I'm Still Here
The Brazilian drama about the corrosive effects of despotism made a strong awards showing with three Oscar nominations, including Best Actress and Best Picture.
I didn’t catch “I’m Still Here” until after I’d already published my annual Top 10 List, and it’s too bad because it certainly would have been a contender. A biographical historical drama about one family’s experiences in the Brazilian military dictatorship during the early 1970s, it’s a searing and splendid look at the corrosive effect of despotism.
I won’t go into any comparisons with our current political climate, as I don’t find that sort of film criticism very interesting outside of the reviewer feeling compelled to broadcast their own biases. But I’m sure some will.
The junta was one of those ugly periods in Central and South American history that the U.S. tends to downplay, owing to our sordid involvement in supporting the 1964 military coup. As the story opens in 1970, the revived dictatorship is rolling out massive roundups of its political enemies.
Against this backdrop is the Paiva family, living a seemingly idyllic life in a beautiful seaside house at Leblon beach, a ritzy portion of Rio de Janeiro. The father, Rubens (Selton Mello), is a lawyer and former member of the legislature opposing the military. His wife, Eunice (Fernanda Torres), runs the household with a mix of love and tolerance, their five children enjoying daily swims in the ocean and the privileges of upper-class life.
Walter Salles (“The Motorcycle Diaries”), director from a screenplay by Murilo Hauser and Heitor Lorega, stresses the sun-dappled beauty of this existence, the children’s smiles flashing and the kitchen full of wonderful colors of all kinds of food. It only makes the slide into chaos and depravity even more of a contrast.
Rubens, it seems, is working in coordination with the opposition, though not the portion that’s carrying out violent terrorism acts like kidnapping the Swiss ambassador. Eunice has an idea of what’s going on, based on who their friends are and visitors dropping by, but her husband takes pains not to directly involve her — and the children are wholly innocent.
Eventually the state police show up on their doorstep to take him in for “questioning.” The scene where he Rubens silently says goodbye to Eunice as they put him into his own car is fleeting, but poignant. It is the last she will ever see him.
Eunice tries to go through the proper channels to get some word of him, which eventually results in being arrested herself — along with her oldest daughter, teenage Eliana (Luiza Kosovski). They clearly have no value as witnesses, but are taken in simply as a show of power and intimidation.
Eunice is kept for a number of days, her tidy housewife’s dress slowly decaying as she is kept in a dank cell with no way to properly wash or sleep. She does not even know what is happening to Eliana, as the police show her books full of suspect photographs, which seem to only grow larger each day. In one of them, her own face peers out at her.
Eventually Eunice is released. The days go on, there is no word of Rubens, and she comes to accept what has happened to him.

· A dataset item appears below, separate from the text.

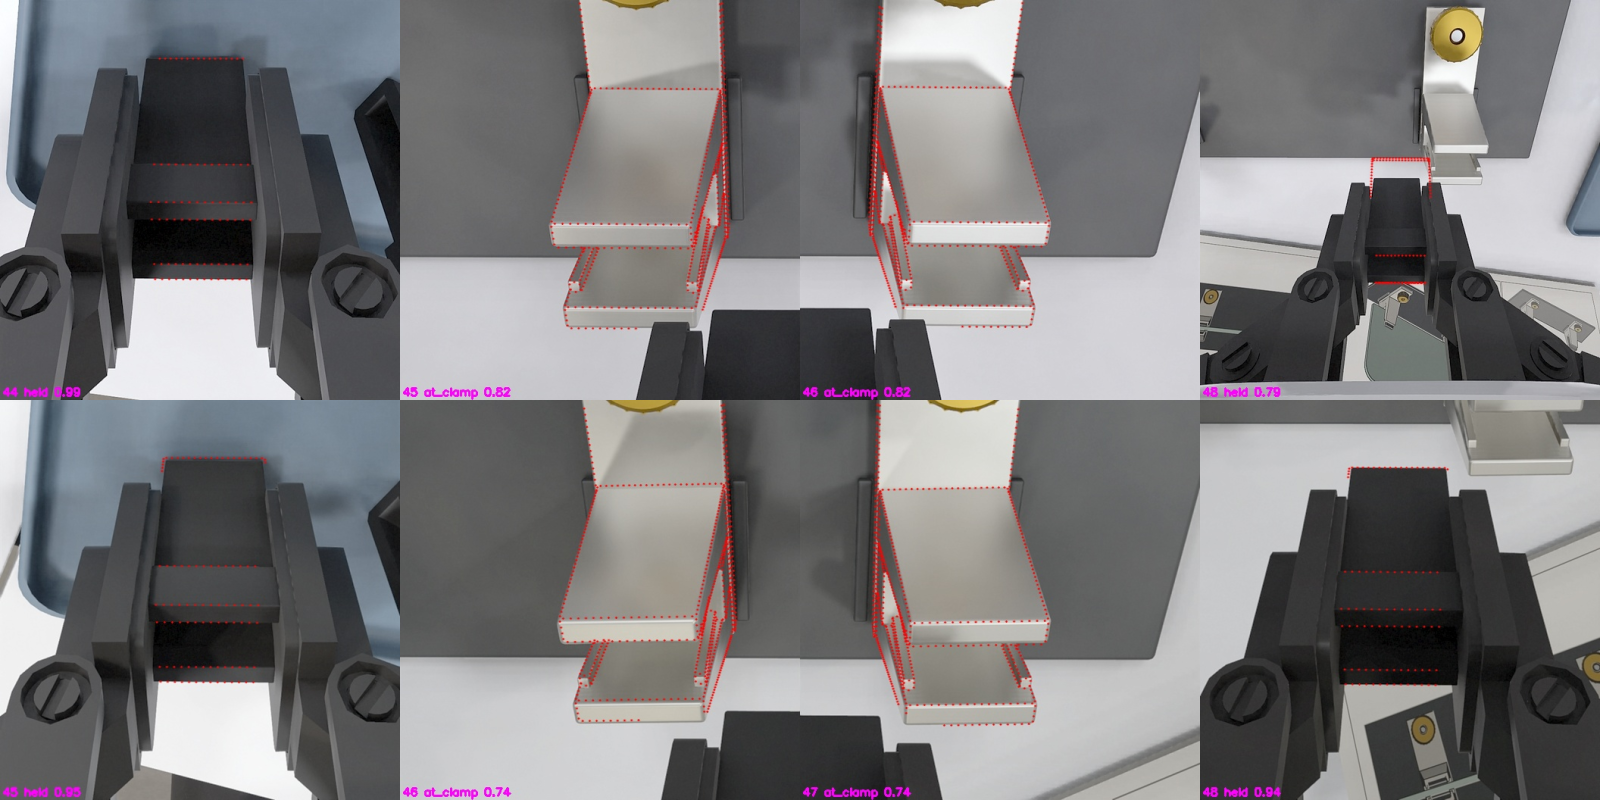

But she refuses to be silent, demanding at least that the government admit they have killed him, and grant her his body for a proper burial.
What’s interesting about “I’m Still Here” as a piece of storytelling is that Eunice is not really the main character at the beginning, but gradually becomes the central focus as the movie goes on. Torres is just marvelous, in one of those performances that’s not full of big outbursts and long speeches, but is built upon the quiet moments and the growing desperation etching her face.
It picked up three Oscar nominations, and not just the expected one for international feature but also Torres for Best Actress and even leaped onto the Best Picture list. All well deserved.
The film is based on the book of the same name by Marcelo Rubens Paiva, Eunice and Rubens’ son. Rather than taking the expected tack of making his father the center of the story, the famous martyr, it instead focuses on the less showy but in some ways more memorable strength of his mother.
Eunice continues to console her children, insisting their father will be returned to them soon, when she already knows the truth early on. Even when they have to sell their car and house because they no longer have his income, she persists and perseveres.
There are all kinds of courage, though the movies usually feature the big, bold aka ‘masculine’ sort: making speeches, shooting guns, standing up. “I’m Still Here” gives grace to the feminine approach, which is no less worthy because it relies on patience rather than power.
It's interesting how you brought up the feminine angle, which didn't jump out at me in my review. But, as you said it's an interesting contrast to the norm.
What a beautiful narrative. I'm Brazilian and this film portrays a dark period in our society, so that we don't forget what we don't want to return! Thank you for the beautiful review, it is a source of pride for all of us!